Date: Sat, 12 Jul 2008 00:08:38 -0700 (PDT)
On Jul 11, 7:57 pm, paul c <toledoby..._at_ac.ooyah> wrote:
> Marshall wrote:
> > On Jul 11, 4:36 pm, JOG <j..._at_cs.nott.ac.uk> wrote:
> >> On Jul 11, 10:16 pm, Marshall <marshall.spi..._at_gmail.com> wrote:
> >>> On Jul 11, 8:30 am, JOG <j..._at_cs.nott.ac.uk> wrote:
> >>>> Wittgenstein goes on
> >>>> from this basis to conclude that meaning and knowledge cannot be
> >>>> encoded in any formal representation
> >>> I just want to pop in here and say that the above idea is bullshit.
> >> Well feel free to either pop out again, or elucidate. It is unclear
> >> whether you are saying that Wittgenstein didn't suggest that some
> >> meaning has no logical form (which he did as a consequence of his
> >> discourse with Sraffa), or that many have misinterpreted him. Perhaps
> >> you intended this ambiguity. Perhaps its just a sloppy post - hard to
> >> tell as is.
> > I beg your pardon, sir!
> > I am calling bullshit on the above position, attributed to
> > Wittgenstein.
> > I am calling bullshit on the idea that "meaning and knowledge
> > cannot be encoded in any formal representation."
> >> Either way, knowledge is generally accepted in AI research as
> >> unencodable in a descriptive model. I would love to claim to have
> >> formulated such conclusions myself, but I am merely reiterating
> >> Clancey, Brookes and Cantwell-Smith famous papers, the well documented
> >> demise of expert systems, the $35million wasted on projects like CYC,
> >> etc, etc, etc.
> > Lately I have developed an allergic reaction to various ideas
> > asserting
> > that brains are somehow magical and mystical, and thought is
> > something that we not only can't currently explain computationally,
> > but never will be able to explain computationally. It's just bullshit.
> > Earlier you mentioned "What Computers Still Can't Do."
> > Reading for example this:
> > I see no argument that doesn't amuse me with its lameness.
> > I would type more, but I have a pressing engagement. Perhaps
> > later?
> > Marshall
> Alright Marshall, you like your verse, so 'encode' me this:
> "When there is distress of nations,
> On the shores of Asia or in the Edgware Road
> Men's curiousity searches past and future
> And clings to that dimension.
> But to apprehend the point of intersection
> of time is an occupation..." (Eliot)
> (Apologies to old Tom if I wrote it wrong.)

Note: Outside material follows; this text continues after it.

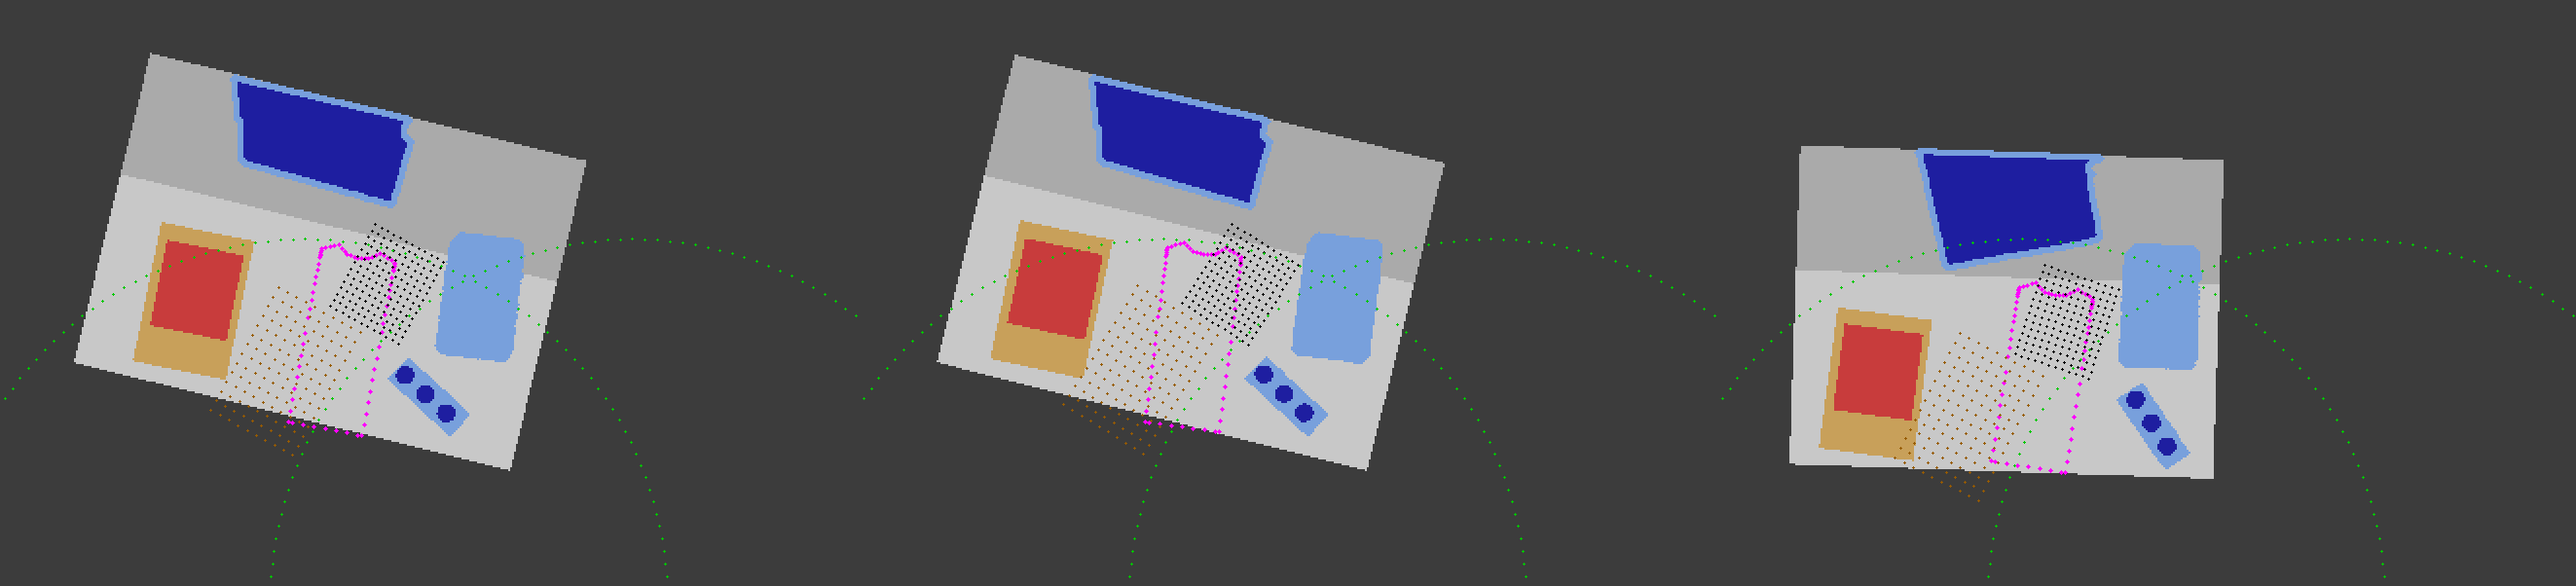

> Surely you're talking about mathematical meaning or somesuch,
> if so I wish you'd say so.
Sorry if haste has made me unclear.
What I am trying to say is this: there are a variety of philosophical claims about what computation can and cannot do. Many of these claims are supposed to be an explanation of why humans are so much smarter than software. Sometimes hard limits on what computation can accomplish are hypothesized, along with the assertion that human thought is something that is somehow (magically) beyond reach of any abstract or formal process.